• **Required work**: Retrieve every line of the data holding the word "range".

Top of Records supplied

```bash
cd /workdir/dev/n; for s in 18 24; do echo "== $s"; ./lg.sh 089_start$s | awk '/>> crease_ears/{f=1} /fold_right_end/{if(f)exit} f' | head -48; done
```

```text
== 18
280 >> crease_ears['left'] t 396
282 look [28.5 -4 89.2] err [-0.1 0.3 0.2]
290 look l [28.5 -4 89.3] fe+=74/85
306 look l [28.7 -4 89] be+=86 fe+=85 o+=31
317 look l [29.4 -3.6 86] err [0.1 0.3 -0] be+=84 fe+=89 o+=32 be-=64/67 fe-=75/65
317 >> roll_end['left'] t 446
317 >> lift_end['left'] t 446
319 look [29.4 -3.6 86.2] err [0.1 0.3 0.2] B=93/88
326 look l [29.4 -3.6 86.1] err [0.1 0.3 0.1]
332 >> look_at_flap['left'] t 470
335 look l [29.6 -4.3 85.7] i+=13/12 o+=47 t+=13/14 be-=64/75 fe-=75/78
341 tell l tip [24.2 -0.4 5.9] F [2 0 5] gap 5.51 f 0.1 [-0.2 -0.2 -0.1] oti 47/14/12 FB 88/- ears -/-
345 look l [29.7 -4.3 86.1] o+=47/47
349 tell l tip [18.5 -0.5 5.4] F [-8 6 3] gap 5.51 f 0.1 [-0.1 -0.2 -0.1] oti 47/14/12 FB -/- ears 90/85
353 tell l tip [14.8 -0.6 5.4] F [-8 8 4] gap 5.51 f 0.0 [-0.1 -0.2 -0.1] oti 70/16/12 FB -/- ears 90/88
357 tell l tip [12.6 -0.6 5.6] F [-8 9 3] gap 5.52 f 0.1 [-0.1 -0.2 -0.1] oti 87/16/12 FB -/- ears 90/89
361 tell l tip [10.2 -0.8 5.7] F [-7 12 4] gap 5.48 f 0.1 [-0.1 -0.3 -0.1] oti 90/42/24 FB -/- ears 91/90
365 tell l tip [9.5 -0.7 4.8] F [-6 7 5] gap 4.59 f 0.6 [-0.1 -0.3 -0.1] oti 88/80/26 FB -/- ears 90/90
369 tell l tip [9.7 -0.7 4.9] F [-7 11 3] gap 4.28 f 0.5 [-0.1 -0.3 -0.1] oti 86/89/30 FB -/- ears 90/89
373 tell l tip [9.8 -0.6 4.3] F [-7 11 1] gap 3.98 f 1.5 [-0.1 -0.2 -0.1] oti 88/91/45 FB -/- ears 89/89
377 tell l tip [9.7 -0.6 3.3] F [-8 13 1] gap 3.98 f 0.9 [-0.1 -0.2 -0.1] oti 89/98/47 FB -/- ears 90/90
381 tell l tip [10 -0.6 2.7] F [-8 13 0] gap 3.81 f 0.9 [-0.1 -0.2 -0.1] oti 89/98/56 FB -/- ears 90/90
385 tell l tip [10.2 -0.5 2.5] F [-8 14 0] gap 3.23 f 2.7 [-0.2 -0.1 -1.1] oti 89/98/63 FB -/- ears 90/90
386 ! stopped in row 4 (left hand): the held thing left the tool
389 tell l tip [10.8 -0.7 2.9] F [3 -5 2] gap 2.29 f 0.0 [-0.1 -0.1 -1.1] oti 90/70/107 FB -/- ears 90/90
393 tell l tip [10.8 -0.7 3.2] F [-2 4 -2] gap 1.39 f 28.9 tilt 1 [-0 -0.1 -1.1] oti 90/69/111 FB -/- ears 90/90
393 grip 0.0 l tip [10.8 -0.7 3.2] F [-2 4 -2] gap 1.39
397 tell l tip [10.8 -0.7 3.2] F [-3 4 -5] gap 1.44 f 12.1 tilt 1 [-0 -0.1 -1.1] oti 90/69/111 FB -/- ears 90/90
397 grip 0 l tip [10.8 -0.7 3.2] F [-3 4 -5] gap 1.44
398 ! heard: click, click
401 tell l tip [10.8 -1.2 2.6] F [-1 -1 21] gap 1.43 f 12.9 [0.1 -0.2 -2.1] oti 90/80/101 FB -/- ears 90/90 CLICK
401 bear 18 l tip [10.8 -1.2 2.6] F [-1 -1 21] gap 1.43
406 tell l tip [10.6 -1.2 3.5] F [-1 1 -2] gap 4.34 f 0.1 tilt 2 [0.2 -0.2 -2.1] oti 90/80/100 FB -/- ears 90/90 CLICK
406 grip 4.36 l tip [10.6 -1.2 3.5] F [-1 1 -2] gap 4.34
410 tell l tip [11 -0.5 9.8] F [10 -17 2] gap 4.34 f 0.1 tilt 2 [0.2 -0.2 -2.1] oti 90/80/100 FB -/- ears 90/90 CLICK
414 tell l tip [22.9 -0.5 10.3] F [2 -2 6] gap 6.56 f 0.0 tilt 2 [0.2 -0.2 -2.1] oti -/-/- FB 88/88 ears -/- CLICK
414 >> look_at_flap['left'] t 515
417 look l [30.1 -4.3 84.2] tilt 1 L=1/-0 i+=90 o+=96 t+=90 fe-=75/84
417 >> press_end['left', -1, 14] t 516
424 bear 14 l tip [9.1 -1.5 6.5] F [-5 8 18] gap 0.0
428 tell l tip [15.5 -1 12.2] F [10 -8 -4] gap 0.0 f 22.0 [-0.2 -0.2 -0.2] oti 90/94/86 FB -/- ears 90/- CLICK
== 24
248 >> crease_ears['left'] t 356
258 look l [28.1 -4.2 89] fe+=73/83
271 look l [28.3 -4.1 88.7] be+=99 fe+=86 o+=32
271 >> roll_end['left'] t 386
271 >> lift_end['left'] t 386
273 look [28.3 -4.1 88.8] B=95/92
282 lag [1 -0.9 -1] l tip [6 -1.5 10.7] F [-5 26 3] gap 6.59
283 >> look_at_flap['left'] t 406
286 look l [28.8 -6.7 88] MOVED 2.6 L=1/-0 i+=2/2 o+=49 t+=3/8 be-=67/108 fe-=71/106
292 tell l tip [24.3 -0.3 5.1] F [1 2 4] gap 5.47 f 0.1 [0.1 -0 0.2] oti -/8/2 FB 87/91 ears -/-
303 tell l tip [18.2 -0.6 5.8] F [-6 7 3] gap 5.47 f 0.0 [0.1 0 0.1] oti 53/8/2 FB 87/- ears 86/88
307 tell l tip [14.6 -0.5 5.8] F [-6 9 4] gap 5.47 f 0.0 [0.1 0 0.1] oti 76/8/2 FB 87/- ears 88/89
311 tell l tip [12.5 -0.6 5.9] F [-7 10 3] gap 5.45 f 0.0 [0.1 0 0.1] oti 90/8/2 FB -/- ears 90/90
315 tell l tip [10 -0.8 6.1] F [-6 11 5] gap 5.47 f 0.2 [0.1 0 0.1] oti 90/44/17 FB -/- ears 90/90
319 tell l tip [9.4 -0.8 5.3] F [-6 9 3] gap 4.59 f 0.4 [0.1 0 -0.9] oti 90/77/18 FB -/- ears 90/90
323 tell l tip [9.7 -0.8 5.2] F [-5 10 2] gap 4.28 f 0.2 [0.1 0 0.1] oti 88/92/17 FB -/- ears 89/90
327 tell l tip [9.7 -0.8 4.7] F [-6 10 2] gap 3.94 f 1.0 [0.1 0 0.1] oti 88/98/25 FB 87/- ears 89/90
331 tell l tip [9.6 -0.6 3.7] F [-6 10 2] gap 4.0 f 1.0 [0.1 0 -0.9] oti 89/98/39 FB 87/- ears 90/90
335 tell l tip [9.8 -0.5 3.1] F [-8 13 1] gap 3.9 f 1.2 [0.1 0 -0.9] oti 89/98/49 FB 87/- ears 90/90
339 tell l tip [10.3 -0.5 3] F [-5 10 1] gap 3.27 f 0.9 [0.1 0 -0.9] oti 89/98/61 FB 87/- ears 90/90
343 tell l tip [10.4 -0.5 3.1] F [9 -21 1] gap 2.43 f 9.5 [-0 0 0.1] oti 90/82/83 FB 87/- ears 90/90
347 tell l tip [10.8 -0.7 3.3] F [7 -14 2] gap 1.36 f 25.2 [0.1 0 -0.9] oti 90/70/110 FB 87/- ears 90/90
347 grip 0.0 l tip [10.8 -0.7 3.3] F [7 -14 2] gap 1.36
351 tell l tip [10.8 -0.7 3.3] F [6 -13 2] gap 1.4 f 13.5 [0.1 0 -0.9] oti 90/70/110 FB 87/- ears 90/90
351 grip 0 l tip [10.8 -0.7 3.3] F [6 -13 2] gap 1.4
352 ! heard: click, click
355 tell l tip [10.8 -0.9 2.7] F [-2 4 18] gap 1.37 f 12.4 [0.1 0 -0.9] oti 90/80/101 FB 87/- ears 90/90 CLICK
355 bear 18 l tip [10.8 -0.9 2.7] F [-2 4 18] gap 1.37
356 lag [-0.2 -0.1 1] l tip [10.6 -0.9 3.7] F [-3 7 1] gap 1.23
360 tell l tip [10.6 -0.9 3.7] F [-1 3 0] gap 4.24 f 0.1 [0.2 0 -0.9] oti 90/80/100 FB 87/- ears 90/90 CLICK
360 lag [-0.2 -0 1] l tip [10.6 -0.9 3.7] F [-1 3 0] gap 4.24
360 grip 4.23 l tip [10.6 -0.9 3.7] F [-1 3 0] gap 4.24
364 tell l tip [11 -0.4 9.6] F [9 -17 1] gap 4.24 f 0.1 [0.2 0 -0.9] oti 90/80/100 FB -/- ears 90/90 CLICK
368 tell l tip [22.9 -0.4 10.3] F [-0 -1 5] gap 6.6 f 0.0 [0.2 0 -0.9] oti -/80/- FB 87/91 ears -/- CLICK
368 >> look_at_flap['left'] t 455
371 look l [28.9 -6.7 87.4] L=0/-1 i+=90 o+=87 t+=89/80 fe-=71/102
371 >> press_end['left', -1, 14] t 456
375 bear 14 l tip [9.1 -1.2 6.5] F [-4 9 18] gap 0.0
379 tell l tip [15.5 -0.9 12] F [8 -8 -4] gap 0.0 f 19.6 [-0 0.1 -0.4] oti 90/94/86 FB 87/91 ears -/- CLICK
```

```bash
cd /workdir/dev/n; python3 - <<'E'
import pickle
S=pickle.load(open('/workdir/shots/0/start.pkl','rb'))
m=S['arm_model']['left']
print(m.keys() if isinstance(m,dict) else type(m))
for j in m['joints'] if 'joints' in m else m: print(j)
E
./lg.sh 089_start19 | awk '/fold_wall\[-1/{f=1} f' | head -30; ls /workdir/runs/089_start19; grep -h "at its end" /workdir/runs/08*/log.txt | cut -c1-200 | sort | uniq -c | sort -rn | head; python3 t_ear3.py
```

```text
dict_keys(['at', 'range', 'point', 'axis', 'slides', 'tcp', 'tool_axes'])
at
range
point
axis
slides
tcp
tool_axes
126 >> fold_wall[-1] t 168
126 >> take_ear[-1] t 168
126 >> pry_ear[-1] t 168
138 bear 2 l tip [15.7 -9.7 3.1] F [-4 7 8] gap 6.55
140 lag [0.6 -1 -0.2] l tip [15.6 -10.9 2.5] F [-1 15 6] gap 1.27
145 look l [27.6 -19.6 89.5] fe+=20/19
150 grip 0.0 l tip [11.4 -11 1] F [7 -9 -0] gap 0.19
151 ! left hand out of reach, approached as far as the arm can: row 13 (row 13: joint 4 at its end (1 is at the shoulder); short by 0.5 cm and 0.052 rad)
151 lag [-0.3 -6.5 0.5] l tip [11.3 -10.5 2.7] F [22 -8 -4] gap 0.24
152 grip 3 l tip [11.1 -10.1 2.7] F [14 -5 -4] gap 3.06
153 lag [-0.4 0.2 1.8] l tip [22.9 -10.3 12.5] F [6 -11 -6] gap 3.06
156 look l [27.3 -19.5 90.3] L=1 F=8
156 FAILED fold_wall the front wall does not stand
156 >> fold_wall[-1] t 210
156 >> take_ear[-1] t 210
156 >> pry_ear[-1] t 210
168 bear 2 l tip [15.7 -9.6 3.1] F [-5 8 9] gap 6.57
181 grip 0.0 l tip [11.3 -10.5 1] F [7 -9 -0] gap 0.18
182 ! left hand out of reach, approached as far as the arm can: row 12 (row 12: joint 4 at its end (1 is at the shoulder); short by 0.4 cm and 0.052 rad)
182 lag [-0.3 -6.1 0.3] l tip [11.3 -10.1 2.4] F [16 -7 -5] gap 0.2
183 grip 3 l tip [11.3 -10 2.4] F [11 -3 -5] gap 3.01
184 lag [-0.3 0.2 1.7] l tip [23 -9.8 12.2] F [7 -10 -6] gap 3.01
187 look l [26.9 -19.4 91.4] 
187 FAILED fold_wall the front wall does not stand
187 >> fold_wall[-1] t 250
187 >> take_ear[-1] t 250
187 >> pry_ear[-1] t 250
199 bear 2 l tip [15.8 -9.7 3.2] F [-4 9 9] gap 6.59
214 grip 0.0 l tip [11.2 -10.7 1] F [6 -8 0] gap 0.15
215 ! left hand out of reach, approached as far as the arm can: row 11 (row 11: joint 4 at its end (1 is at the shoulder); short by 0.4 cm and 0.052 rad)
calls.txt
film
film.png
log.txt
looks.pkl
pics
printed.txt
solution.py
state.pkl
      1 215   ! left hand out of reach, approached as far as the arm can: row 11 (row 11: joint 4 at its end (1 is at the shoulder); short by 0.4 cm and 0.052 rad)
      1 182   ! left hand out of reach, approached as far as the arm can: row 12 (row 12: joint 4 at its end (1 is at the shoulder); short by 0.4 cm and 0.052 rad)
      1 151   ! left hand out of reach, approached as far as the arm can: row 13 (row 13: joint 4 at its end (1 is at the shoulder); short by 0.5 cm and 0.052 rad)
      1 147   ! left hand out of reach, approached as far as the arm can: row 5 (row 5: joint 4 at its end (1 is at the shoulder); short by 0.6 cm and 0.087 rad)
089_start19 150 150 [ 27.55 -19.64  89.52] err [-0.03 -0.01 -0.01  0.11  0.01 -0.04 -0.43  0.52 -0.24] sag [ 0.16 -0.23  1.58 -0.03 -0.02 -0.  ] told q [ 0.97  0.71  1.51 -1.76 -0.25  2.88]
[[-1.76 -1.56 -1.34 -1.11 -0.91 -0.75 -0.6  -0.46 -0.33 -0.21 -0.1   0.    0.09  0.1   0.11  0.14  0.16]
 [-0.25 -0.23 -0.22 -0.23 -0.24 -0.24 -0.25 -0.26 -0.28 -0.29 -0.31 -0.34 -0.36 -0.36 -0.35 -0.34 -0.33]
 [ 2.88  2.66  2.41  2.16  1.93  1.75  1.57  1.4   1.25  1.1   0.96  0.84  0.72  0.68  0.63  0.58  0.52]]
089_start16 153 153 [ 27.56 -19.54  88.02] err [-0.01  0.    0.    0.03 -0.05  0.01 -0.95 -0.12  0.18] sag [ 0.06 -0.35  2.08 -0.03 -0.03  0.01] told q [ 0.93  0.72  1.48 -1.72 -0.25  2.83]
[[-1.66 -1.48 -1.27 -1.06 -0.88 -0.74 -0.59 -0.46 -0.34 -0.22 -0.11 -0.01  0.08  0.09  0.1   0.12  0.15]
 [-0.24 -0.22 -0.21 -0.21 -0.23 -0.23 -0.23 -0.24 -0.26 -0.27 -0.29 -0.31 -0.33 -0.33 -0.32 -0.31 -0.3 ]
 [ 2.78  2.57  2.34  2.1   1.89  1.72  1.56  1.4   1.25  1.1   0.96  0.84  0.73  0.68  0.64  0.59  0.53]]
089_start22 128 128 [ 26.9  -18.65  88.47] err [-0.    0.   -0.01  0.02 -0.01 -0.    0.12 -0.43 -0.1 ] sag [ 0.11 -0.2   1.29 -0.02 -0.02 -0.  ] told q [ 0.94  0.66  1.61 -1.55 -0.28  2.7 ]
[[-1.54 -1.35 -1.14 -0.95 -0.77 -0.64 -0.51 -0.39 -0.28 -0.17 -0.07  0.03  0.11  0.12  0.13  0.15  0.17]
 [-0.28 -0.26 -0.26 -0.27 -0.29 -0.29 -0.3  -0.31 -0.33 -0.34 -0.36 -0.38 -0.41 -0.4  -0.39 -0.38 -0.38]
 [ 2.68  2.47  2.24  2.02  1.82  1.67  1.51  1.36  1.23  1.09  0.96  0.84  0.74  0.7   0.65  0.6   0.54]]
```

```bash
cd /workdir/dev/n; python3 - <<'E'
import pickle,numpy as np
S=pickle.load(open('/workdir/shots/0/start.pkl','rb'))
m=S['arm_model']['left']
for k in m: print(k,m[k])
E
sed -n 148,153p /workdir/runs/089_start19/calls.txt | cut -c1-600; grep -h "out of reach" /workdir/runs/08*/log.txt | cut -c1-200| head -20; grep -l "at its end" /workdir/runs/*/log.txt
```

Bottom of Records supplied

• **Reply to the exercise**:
dict_keys(['at', 'range', 'point', 'axis', 'slides', 'tcp', 'tool_axes'])
range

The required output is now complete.